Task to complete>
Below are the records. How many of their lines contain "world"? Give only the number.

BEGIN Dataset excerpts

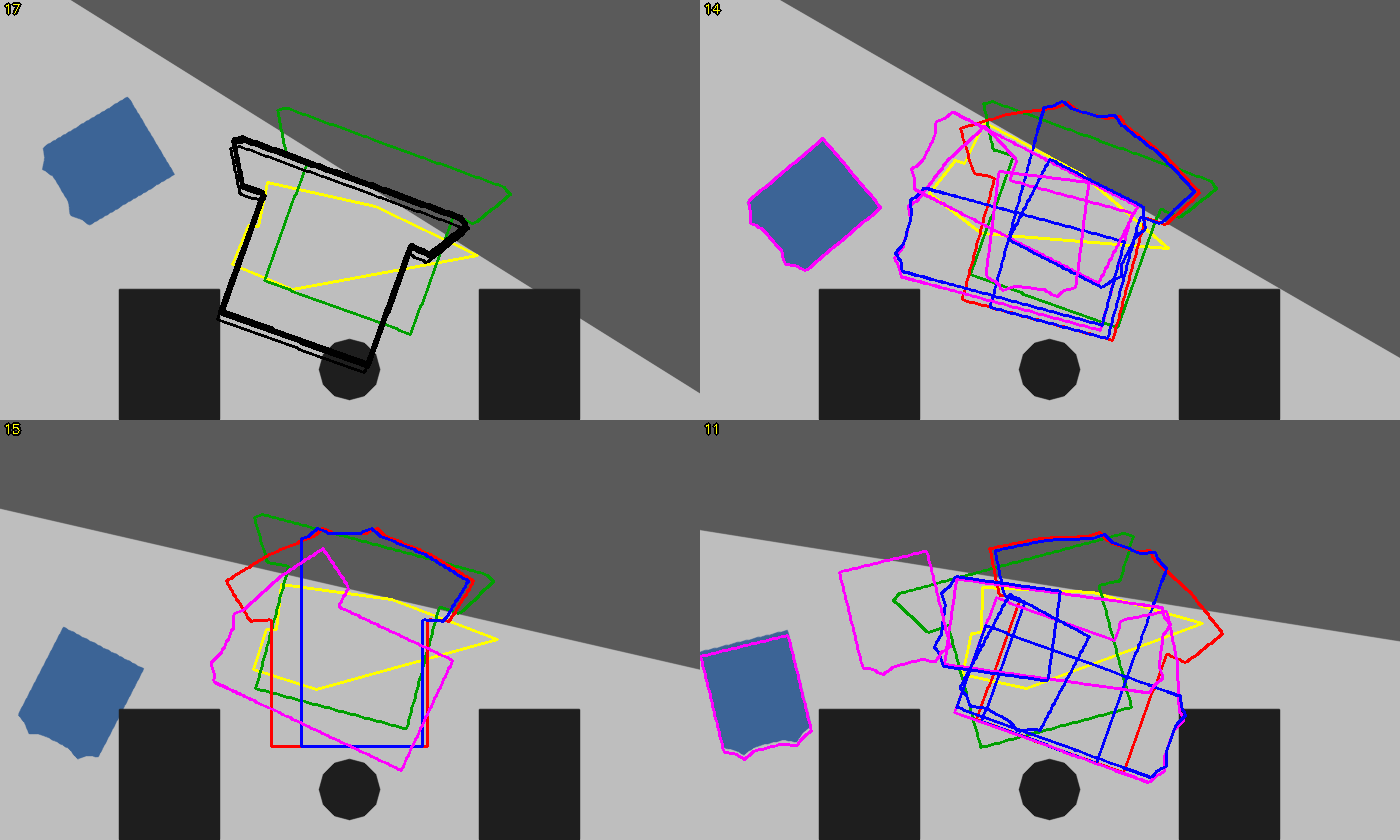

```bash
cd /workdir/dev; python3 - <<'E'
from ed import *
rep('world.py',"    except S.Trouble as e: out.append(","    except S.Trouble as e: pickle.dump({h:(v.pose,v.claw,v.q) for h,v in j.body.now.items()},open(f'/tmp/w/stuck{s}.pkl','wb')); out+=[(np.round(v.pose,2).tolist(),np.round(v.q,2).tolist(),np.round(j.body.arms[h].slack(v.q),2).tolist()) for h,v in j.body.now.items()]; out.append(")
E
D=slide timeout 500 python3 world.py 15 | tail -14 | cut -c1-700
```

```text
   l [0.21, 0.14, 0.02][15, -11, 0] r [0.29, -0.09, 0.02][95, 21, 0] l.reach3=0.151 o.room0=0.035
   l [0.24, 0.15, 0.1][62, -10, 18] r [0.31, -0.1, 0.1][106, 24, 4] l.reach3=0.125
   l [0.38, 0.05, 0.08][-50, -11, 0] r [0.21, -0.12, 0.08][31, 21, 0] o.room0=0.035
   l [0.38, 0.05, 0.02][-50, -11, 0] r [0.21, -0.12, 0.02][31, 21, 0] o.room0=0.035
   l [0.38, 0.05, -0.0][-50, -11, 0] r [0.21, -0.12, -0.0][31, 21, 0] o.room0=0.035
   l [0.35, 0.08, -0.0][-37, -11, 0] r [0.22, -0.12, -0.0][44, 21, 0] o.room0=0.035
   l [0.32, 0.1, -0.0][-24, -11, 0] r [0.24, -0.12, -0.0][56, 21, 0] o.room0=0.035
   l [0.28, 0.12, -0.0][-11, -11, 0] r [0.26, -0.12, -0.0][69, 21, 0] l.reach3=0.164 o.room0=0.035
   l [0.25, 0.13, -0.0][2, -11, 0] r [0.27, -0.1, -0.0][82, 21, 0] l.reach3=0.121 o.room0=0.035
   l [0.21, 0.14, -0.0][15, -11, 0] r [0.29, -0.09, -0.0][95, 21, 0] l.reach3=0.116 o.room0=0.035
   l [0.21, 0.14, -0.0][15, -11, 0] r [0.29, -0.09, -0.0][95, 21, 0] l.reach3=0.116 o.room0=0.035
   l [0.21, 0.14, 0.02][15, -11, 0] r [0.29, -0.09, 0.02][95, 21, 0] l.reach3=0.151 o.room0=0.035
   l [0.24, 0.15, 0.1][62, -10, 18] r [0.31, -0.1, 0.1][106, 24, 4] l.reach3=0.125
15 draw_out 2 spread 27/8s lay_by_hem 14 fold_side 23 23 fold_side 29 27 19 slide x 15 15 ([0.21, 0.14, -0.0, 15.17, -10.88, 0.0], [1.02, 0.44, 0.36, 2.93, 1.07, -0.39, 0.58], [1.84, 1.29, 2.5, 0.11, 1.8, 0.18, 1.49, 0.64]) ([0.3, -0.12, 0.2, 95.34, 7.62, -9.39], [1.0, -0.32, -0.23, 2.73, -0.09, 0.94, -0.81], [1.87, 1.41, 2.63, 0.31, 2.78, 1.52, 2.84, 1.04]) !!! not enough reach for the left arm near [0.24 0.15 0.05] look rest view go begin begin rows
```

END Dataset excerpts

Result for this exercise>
2